Step 3: Layer commercial filters
Now the search becomes strategic. Filter by:
- in stock or availability
- currency
- final price
- sale discount
- merchant or network
- commissionable status, when relevant to execution
This turns a simple product lookup into an operational decision tool. You are no longer asking, “Where is this product?” You are asking, “Which approved merchant has the best presentable offer for this audience, in this market, right now?”
A concrete example
Say your team has a merchant Barcode for a bestselling espresso machine from one retailer. You search by Barcode and confirm the listing is live, in stock, and priced below $399 in USD. Good start.

Next, you extract the barcode from that result and run a second search across the broader catalog. Now you find the same machine sold by several merchants, one at $299.95, another at $249.96 with a deeper sale discount, and another in EUR for a regional page. Because the product data is normalized, you are comparing the same item rather than a close cousin with a slightly different title. Because deduplication can be turned on or off, you can either show one clean product entry or expose every merchant offer for a comparison experience.
That distinction matters. Without normalization and deduplication control, “best offer” pages drift into noise. With them, they become credible.
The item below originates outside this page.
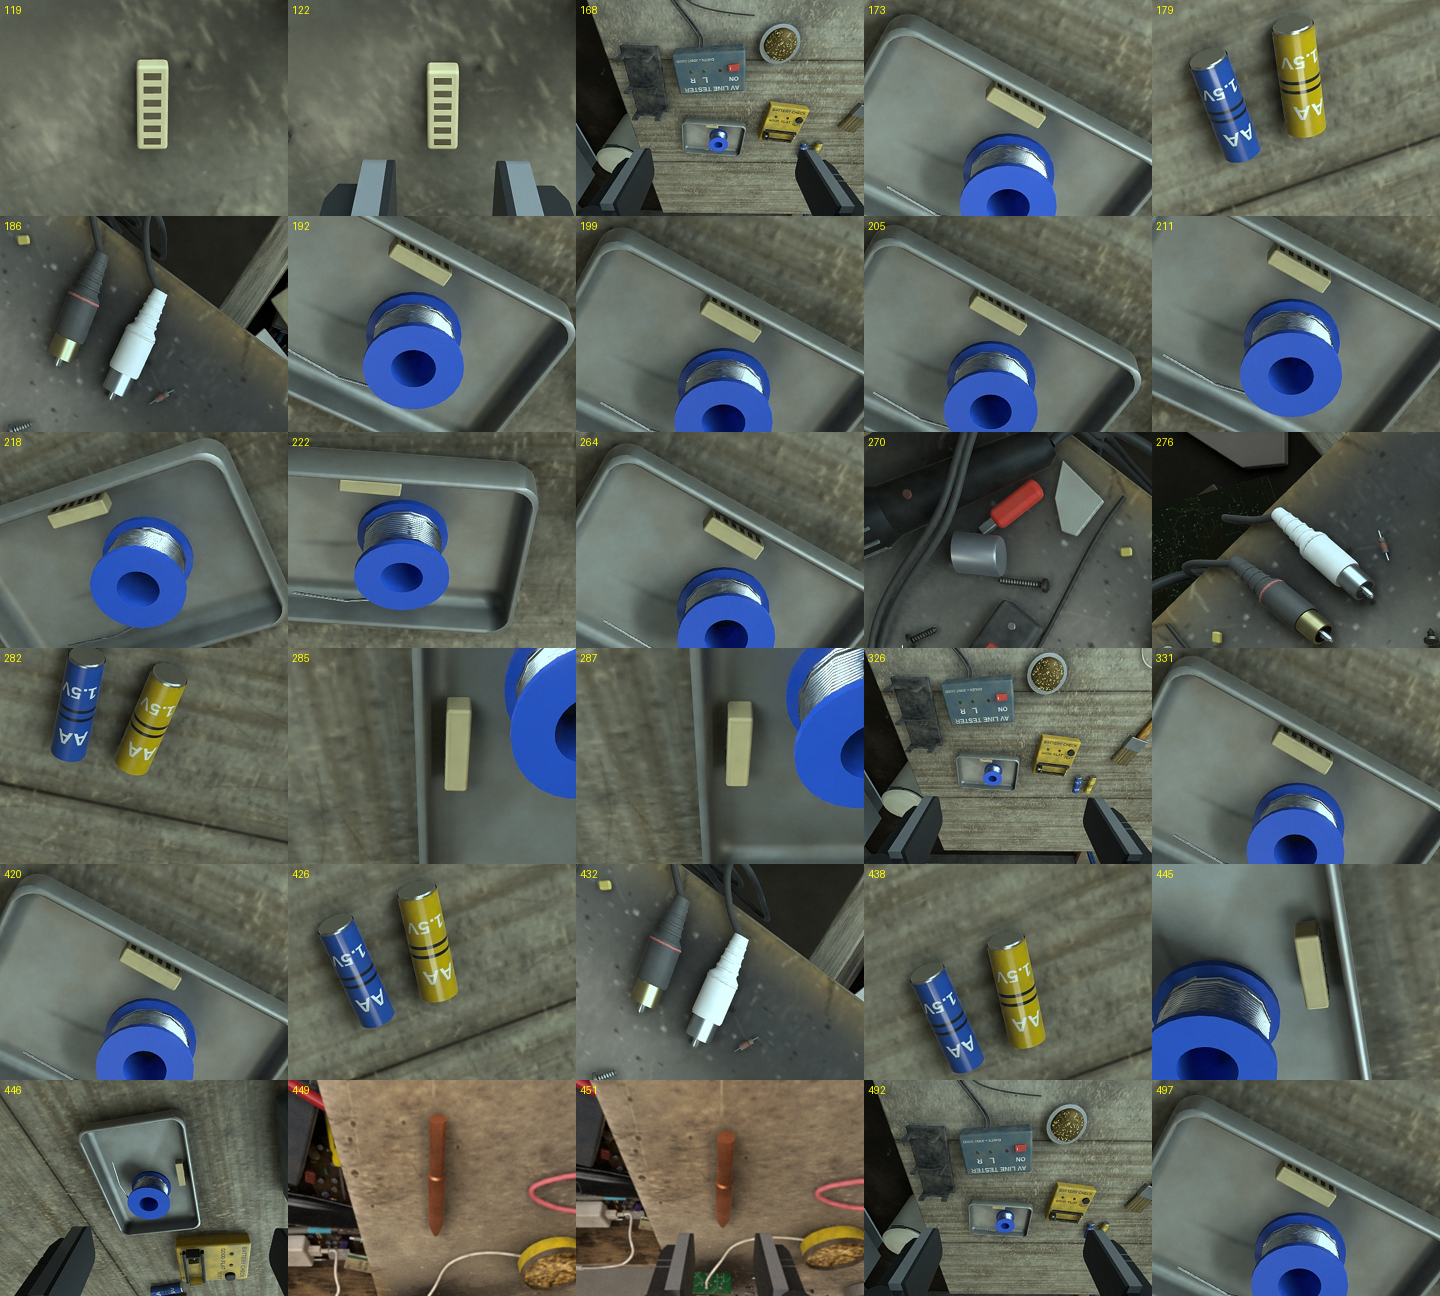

What advanced affiliate teams should check before publishing
Use SKU for control, not for certainty across merchants
SKU is a precise merchant key. Treat it as a reliable pointer to one listing, not as proof that two merchants sell the same thing.
Validate with multiple fields
For product matching and offer selection, combine identifiers with:
- brand
- barcode or MPN
- final price and discount
- availability
- merchant filters
- currency filters for regional integrity
Choose deduplication based on the page type
Turn deduplication on for clean discovery pages. Turn it off for comparison modules, merchant choice blocks, and offer level analysis. Affiliate.com supports both modes, which is critical when one team is serving editorial discovery and another is building commerce tooling.
Where to go next
If your workflow starts with merchant supplied SKUs, the fastest move is to test the sequence in Affiliate.com’s Query Builder first, then operationalize it in the API. Start with SKU. Confirm the merchant listing. Promote to barcode or MPN for cross merchant matching. Then layer price, discount, stock, and merchant filters until the result set reflects the decision you actually need to make.
That is the practical advantage of a real SKU Search API inside a normalized product system: not just finding a listing, but turning one identifier into a cleaner comparison, a better merchant mix, and a more trustworthy shopping experience.